Его нападки на Израиль выглядели жестоко. В его устах это «полицейское государство, которым управляли люди с фашистским менталитетом». Менахем Бегин был «маленьким юристом из Варшавы с душой ограниченного бухгалтера». А его преемник, Ицхак Шамир, — «фашистом», «желавшим победы Гитлеру». При этом Крайский довольно снисходительно относился к «выдающимся» личностям вроде Хафеза Асада.
Наблюдатели часто недоумевали по поводу речей и поведения канцлера. Редактор одной австрийской газеты считал, что Крайский был полон решимости «доказать свою австрийскую “кошерность”, критикуя Израиль», в то время как израильские дипломаты полагали, что в его подходе есть что-то иррациональное.
Тем не менее, утверждает Ашхейм, в отношении Крайского к еврейскому государству были «противоречия и отклонения». Он, например, гордился своим племянником Йоси, который служил в ЦАХАЛе. А Бегин, который, несмотря на их амбивалентные отношения, все же гордился тем, что еврей мог стать канцлером Австрии, без колебаний обратился к Крайскому за помощью в переговорах об освобождении двадцати израильских солдат, взятых в заложники палестинскими боевиками во время войны в Ливане.
Как и в случае с Марчеггом, подход Крайского к израильско-палестинскому конфликту ныне выглядит менее враждебным по отношению к еврейскому государству, чем это считалось тогда. Несомненно, симпатии канцлера к палестинцам часто высказывались крайне бесчувственно. Евреи, заявлял он, «должны бы лучше знать, что значит быть изгнанным и ограбленным».
Но как бы человек ни относился к решению о создании двух государств, замечает Ашхейм, Крайский все же был пионером: он стал первым европейским лидером, поддержавшим палестинское государство, а за его признанием ООП последовали другие западные страны. В то же время канцлер позаботился о том, чтобы не подорвать легитимность Государства Израиль, утверждая, что создание двух государств отвечает интересам еврейского государства, и поощрял тех в ООП, кто выступал за переговоры с Израилем.
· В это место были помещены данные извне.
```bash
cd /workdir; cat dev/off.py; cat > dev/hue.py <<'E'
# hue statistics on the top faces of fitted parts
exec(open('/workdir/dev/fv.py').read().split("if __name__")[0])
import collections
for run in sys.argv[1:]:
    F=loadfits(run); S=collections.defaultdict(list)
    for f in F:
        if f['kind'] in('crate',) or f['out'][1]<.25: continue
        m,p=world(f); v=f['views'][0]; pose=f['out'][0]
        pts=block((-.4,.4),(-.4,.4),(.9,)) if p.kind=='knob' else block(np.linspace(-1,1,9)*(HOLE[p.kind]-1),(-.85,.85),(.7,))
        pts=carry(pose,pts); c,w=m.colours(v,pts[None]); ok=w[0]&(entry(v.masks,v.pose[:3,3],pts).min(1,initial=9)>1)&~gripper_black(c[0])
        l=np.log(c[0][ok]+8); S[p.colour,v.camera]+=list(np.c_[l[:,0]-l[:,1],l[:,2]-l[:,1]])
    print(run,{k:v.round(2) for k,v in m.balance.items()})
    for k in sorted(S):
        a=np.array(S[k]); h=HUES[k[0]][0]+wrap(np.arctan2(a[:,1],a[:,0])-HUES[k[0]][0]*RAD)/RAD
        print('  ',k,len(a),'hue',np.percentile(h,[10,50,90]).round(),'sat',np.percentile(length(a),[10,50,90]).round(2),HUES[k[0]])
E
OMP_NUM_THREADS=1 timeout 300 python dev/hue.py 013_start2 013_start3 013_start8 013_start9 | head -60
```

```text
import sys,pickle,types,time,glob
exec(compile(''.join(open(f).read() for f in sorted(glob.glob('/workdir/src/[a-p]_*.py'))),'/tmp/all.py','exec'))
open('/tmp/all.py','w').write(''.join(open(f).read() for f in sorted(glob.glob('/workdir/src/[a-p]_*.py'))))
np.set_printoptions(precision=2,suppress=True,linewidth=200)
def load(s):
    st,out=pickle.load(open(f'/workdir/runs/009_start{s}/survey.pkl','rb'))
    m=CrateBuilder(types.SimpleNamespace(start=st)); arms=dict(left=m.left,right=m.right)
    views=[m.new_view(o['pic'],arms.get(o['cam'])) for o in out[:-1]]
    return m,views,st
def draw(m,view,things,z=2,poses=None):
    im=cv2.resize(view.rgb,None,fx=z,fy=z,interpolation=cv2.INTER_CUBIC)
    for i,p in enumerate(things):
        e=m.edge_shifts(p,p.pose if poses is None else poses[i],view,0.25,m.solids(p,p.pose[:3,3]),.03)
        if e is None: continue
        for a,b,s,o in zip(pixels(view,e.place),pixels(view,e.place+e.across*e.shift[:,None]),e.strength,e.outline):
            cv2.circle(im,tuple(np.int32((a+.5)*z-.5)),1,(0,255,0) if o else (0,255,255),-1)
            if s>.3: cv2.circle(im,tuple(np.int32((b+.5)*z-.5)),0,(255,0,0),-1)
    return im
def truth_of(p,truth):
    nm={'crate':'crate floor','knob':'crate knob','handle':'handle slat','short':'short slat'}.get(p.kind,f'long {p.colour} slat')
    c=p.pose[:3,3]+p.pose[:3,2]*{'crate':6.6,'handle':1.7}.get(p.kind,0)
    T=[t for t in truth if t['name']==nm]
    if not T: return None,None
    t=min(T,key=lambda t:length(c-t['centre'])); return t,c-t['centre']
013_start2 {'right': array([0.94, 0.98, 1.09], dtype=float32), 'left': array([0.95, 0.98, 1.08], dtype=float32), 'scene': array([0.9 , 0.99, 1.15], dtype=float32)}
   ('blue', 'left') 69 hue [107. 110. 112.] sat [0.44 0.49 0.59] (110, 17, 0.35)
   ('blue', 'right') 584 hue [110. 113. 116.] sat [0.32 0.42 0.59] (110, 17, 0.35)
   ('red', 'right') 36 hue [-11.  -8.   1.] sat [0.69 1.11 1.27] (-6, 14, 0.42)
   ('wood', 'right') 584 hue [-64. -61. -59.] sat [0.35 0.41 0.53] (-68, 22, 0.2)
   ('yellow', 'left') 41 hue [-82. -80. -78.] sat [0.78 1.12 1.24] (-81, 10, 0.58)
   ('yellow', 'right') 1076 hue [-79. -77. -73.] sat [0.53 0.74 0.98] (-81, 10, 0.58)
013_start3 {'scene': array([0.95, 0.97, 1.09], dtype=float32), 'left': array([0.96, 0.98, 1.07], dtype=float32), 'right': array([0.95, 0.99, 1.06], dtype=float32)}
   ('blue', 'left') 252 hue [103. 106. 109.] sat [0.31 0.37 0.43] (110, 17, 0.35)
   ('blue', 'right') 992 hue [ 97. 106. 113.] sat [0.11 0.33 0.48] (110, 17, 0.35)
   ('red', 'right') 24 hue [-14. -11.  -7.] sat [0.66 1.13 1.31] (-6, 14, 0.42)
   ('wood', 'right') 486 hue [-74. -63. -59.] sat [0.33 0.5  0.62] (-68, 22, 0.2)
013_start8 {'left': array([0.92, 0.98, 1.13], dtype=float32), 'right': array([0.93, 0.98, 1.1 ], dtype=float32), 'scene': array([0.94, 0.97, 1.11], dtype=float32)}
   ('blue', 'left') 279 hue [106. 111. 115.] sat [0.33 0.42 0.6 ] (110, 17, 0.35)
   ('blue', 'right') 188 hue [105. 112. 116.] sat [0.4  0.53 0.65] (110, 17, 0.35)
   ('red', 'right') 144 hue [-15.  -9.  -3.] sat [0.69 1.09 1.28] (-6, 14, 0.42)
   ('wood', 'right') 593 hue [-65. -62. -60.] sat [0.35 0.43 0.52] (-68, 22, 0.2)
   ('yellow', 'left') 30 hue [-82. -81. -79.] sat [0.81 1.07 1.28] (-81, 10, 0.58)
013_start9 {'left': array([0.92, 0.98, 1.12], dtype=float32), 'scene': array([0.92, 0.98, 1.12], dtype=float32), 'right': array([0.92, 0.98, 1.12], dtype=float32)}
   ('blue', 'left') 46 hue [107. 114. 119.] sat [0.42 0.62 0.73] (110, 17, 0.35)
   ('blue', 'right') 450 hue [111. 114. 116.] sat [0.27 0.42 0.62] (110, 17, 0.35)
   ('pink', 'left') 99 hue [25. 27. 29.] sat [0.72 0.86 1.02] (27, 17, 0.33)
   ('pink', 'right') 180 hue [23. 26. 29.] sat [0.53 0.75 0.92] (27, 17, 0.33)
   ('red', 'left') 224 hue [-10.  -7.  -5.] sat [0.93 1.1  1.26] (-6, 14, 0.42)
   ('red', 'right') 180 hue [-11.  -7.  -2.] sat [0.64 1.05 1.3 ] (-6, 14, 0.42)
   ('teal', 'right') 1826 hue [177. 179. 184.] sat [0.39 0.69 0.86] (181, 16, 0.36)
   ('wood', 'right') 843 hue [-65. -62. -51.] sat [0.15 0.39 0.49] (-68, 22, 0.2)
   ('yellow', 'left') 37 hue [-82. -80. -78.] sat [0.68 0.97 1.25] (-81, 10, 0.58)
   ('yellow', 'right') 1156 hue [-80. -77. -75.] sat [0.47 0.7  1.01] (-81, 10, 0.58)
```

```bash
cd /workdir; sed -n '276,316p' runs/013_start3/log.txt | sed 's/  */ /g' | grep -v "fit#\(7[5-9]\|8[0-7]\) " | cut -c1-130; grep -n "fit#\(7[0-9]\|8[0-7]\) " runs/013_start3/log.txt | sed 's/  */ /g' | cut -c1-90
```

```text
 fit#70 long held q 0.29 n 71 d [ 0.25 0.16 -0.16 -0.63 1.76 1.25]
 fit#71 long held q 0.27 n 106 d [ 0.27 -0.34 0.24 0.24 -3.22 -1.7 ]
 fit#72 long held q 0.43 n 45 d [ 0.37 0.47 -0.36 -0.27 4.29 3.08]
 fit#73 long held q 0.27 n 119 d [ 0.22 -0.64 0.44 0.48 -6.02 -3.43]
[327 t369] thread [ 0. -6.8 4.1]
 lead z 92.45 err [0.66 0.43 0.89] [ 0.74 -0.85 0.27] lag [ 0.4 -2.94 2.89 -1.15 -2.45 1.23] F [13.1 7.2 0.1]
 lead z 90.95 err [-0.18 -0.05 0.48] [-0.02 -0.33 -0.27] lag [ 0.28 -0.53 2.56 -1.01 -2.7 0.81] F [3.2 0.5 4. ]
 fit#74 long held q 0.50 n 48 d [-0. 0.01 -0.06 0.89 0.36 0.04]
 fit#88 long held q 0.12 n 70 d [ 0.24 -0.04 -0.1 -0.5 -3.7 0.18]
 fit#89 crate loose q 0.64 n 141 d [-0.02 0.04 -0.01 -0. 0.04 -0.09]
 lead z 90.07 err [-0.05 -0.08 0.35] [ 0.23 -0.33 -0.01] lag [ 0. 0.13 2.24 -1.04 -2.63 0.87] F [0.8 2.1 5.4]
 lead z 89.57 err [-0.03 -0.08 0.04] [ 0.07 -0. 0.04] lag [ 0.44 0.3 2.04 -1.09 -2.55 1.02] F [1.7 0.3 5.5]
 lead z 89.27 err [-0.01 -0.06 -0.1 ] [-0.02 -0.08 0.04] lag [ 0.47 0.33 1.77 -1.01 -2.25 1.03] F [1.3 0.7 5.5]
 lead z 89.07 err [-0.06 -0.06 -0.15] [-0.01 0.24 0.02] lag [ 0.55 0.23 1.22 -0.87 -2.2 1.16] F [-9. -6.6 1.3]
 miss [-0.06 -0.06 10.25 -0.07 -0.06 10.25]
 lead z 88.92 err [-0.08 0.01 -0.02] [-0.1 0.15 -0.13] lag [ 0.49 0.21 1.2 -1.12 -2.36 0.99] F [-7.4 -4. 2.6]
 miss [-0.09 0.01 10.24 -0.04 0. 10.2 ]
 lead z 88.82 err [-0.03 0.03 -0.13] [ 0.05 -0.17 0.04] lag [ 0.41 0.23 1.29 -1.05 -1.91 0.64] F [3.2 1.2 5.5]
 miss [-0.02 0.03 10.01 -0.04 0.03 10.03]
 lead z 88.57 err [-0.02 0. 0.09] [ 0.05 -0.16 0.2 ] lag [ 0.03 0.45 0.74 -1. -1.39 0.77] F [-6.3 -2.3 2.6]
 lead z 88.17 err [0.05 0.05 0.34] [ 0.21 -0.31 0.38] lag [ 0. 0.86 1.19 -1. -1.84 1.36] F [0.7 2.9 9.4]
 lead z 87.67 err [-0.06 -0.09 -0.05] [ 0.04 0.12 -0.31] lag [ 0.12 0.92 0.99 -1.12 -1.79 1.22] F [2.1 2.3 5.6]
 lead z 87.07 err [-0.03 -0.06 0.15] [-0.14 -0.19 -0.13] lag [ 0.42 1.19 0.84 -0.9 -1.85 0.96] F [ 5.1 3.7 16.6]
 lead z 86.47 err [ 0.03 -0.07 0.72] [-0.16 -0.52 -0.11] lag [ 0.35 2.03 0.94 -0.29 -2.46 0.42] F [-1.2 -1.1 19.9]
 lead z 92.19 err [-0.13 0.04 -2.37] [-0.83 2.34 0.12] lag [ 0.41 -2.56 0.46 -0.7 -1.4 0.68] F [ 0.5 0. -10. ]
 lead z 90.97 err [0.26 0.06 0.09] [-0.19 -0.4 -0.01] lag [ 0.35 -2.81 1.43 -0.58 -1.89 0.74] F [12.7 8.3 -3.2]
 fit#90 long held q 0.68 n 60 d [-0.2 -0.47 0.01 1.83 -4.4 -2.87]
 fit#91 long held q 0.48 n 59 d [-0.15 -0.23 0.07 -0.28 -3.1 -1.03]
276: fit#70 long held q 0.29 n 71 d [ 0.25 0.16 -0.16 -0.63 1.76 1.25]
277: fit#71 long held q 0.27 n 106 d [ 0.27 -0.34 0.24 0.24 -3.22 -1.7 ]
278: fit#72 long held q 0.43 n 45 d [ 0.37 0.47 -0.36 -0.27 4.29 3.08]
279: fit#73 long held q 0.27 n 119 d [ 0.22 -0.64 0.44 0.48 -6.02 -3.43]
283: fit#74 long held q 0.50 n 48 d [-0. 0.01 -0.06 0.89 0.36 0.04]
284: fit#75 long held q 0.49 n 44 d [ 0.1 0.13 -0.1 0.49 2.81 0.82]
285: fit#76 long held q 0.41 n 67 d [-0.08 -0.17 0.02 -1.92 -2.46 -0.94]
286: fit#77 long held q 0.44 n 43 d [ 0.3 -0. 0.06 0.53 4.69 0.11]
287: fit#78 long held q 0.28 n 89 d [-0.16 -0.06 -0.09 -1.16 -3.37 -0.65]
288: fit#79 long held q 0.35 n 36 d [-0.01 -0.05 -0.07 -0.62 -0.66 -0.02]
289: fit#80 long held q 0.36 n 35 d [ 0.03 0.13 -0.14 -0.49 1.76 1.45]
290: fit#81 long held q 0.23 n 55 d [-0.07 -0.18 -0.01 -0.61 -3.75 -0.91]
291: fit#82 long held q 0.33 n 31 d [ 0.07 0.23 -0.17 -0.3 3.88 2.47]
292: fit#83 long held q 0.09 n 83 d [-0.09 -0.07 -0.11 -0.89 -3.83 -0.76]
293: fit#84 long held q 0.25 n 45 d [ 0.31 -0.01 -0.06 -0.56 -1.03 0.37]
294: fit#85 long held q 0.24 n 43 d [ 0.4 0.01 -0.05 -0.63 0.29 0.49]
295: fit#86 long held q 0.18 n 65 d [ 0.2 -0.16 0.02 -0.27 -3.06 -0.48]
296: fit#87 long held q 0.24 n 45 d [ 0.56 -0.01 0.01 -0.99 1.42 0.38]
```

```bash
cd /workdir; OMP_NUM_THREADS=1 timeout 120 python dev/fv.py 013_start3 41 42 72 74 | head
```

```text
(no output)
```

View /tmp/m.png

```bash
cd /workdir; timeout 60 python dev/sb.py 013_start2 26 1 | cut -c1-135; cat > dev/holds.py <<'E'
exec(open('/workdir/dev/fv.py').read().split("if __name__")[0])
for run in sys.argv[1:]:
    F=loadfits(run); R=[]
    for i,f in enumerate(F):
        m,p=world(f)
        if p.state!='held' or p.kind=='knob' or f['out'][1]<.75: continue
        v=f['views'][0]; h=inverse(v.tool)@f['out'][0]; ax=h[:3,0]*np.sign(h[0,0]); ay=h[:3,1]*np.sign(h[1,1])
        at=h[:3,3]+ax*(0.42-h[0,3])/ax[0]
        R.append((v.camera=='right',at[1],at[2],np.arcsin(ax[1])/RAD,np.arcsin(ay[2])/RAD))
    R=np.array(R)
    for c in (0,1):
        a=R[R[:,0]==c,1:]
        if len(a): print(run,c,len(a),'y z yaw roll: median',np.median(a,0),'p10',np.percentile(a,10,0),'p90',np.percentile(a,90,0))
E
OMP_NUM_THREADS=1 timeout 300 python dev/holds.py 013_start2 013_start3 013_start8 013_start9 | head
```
Взгляды Крайского, которые сейчас являются мейнстримом для европейских левоцентристов, в конечном счете не остались без последствий. Ссылаясь на соглашения Осло, Шимон Перес пришел к выводу, что усилия австрийца «подготовили почву для того, что должно было произойти позже». Перес также считал, что, несмотря на настороженность Израиля в отношении его желания выступить посредником в диалоге с арабскими государствами, «Крайский сыграл важную роль в сближении Египта и Израиля».
Важно отметить: несмотря на неприятие сионизма, Крайский пришел к признанию важности Израиля. «У Израиля должно быть будущее, чтобы у любого еврея в мире могло быть убежище, если когда-нибудь снова возникнет ситуация, подобная Холокосту», — сказал он.
Книга Ашхейма изящно демонстрирует иронию, лежавшую в основе сложных отношений Крайского с его собственной еврейской идентичностью и еврейским государством. Его ближайшие друзья были евреями, его жена была еврейкой, интеллектуалы, которых он любил и которыми восхищался, были евреями.
«Я думаю, что внутри себя он был самым настоящим евреем, — говорит Ашхейму Менахем Обербаум, израильский журналист. — Я уверен, что ему не хотелось бы слышать такое, но я настаиваю, что это так».